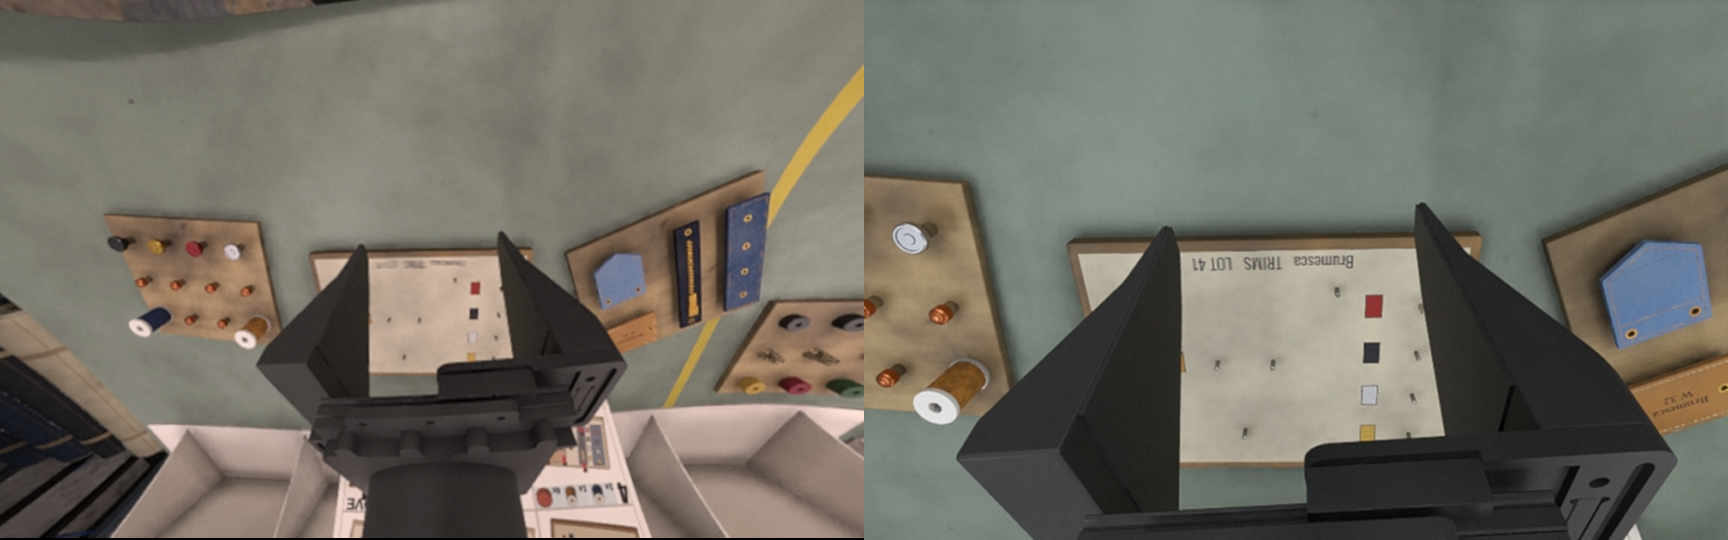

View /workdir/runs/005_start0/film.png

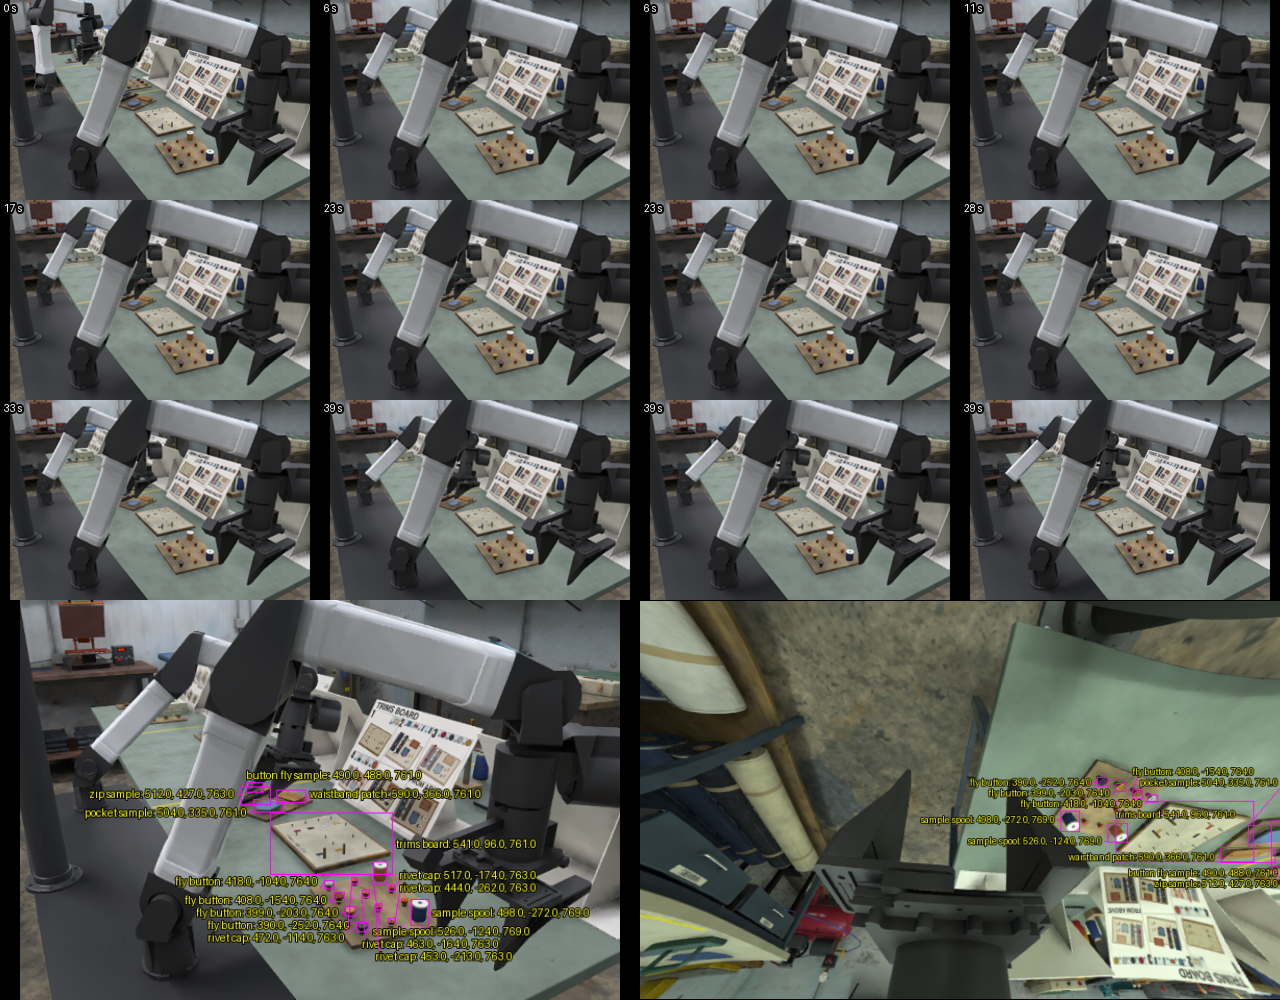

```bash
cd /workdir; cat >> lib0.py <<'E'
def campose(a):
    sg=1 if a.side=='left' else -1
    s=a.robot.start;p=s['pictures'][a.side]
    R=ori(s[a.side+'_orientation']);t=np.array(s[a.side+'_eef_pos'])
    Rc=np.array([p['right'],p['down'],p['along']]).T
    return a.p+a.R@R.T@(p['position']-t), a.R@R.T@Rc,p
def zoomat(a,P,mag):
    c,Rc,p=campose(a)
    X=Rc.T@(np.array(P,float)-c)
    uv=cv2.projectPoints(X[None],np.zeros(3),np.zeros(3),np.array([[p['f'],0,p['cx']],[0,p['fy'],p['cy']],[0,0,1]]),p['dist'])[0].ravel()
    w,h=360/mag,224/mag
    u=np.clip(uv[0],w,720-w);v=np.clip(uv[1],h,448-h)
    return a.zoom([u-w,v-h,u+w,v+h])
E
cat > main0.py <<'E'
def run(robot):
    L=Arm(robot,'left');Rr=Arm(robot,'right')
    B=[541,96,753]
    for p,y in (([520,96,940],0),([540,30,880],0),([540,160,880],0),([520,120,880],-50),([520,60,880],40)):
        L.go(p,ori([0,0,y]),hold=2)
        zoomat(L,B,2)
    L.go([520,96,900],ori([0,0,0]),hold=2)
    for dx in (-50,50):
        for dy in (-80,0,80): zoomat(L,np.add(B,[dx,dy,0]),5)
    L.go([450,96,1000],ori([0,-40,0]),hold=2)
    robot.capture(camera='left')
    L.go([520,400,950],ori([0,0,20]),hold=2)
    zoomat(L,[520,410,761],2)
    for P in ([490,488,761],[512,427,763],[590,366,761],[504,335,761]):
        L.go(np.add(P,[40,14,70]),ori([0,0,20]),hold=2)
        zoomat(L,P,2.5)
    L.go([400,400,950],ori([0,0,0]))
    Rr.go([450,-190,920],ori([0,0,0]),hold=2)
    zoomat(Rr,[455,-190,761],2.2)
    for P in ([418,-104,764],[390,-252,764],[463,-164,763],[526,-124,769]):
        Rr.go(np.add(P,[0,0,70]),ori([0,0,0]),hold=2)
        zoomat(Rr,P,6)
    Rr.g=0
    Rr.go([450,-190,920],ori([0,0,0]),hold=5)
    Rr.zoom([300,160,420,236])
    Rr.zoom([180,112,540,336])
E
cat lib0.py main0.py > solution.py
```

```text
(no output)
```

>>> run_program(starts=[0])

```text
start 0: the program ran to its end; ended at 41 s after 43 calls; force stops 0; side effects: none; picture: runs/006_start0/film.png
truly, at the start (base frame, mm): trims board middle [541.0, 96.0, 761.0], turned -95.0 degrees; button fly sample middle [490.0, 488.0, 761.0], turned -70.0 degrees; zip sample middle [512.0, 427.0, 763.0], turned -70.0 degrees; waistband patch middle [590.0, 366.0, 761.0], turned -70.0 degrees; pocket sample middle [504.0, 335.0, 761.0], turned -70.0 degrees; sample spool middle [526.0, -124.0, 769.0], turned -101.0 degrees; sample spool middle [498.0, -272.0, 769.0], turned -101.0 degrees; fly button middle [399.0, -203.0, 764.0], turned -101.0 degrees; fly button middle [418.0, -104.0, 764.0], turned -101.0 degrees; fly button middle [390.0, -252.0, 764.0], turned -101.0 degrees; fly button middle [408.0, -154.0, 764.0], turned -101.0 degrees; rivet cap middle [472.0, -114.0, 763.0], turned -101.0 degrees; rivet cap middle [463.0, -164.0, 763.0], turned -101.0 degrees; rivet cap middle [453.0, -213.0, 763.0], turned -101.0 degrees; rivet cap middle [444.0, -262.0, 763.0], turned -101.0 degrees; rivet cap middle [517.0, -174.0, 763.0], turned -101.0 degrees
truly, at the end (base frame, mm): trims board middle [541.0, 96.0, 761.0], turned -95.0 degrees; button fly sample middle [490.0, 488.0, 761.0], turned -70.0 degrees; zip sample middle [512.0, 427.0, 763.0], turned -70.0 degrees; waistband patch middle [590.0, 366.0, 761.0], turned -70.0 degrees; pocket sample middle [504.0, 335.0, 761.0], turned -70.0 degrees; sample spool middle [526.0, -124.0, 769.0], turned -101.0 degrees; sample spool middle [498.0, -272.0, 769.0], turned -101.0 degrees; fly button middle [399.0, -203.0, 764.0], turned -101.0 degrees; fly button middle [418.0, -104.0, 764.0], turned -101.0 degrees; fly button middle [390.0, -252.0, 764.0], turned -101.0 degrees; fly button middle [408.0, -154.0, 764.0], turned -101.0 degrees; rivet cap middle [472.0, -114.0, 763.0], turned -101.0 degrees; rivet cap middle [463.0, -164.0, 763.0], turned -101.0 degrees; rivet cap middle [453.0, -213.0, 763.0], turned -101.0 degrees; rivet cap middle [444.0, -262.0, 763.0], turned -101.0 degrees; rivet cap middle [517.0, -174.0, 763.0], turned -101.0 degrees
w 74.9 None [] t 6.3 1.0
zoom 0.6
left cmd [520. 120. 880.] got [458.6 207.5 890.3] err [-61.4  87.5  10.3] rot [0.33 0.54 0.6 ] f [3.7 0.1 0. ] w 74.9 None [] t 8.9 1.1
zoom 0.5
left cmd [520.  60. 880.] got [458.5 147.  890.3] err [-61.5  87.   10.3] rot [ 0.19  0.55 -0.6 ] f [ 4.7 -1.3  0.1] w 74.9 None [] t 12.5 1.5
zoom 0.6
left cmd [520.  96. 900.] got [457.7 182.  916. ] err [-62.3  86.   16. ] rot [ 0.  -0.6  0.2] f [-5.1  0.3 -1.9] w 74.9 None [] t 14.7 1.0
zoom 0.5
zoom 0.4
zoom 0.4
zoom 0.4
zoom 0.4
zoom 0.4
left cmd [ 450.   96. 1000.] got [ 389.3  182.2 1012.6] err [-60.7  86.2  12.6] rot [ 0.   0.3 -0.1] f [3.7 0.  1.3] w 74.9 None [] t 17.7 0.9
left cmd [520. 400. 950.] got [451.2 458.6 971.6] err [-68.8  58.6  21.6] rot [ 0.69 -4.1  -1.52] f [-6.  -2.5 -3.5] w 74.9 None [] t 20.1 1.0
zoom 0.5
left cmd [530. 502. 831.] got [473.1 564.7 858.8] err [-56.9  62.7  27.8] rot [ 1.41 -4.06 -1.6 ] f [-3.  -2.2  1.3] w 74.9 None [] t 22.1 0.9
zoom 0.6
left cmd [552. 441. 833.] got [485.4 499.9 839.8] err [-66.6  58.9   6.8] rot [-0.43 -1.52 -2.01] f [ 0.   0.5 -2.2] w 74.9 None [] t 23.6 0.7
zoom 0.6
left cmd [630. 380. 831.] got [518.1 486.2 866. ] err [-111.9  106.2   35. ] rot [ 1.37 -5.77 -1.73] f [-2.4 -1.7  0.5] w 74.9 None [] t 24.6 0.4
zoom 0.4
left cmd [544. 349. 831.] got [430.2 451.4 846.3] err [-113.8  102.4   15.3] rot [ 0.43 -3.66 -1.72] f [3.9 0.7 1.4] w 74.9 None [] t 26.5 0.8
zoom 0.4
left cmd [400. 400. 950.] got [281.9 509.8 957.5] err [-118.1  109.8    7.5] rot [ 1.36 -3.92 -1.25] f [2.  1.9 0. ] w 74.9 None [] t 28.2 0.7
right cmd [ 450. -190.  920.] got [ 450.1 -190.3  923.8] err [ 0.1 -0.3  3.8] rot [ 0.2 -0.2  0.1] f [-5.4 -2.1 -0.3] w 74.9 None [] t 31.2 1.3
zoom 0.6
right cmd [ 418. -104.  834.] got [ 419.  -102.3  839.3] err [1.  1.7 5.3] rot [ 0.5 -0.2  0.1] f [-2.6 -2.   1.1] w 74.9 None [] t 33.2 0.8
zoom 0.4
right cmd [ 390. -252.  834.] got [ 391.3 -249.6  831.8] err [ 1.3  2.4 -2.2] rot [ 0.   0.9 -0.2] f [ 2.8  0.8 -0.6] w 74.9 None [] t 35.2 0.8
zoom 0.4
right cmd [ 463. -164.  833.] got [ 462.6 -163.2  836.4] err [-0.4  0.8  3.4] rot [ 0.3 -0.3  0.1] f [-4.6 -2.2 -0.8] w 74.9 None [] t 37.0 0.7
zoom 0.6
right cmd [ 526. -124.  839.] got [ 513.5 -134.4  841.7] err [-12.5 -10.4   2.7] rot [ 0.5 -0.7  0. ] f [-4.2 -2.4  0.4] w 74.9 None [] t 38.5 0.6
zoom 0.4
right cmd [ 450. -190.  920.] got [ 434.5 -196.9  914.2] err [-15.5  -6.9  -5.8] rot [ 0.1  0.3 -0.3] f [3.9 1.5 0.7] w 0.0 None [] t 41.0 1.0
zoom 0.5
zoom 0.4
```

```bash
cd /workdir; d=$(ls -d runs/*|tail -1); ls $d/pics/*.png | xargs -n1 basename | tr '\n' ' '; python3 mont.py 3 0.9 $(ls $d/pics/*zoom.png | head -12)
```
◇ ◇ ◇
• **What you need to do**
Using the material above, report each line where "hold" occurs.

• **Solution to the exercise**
        L.go(p,ori([0,0,y]),hold=2)
    L.go([520,96,900],ori([0,0,0]),hold=2)
    L.go([450,96,1000],ori([0,-40,0]),hold=2)
    L.go([520,400,950],ori([0,0,20]),hold=2)
        L.go(np.add(P,[40,14,70]),ori([0,0,20]),hold=2)
    Rr.go([450,-190,920],ori([0,0,0]),hold=2)
        Rr.go(np.add(P,[0,0,70]),ori([0,0,0]),hold=2)
    Rr.go([450,-190,920],ori([0,0,0]),hold=5)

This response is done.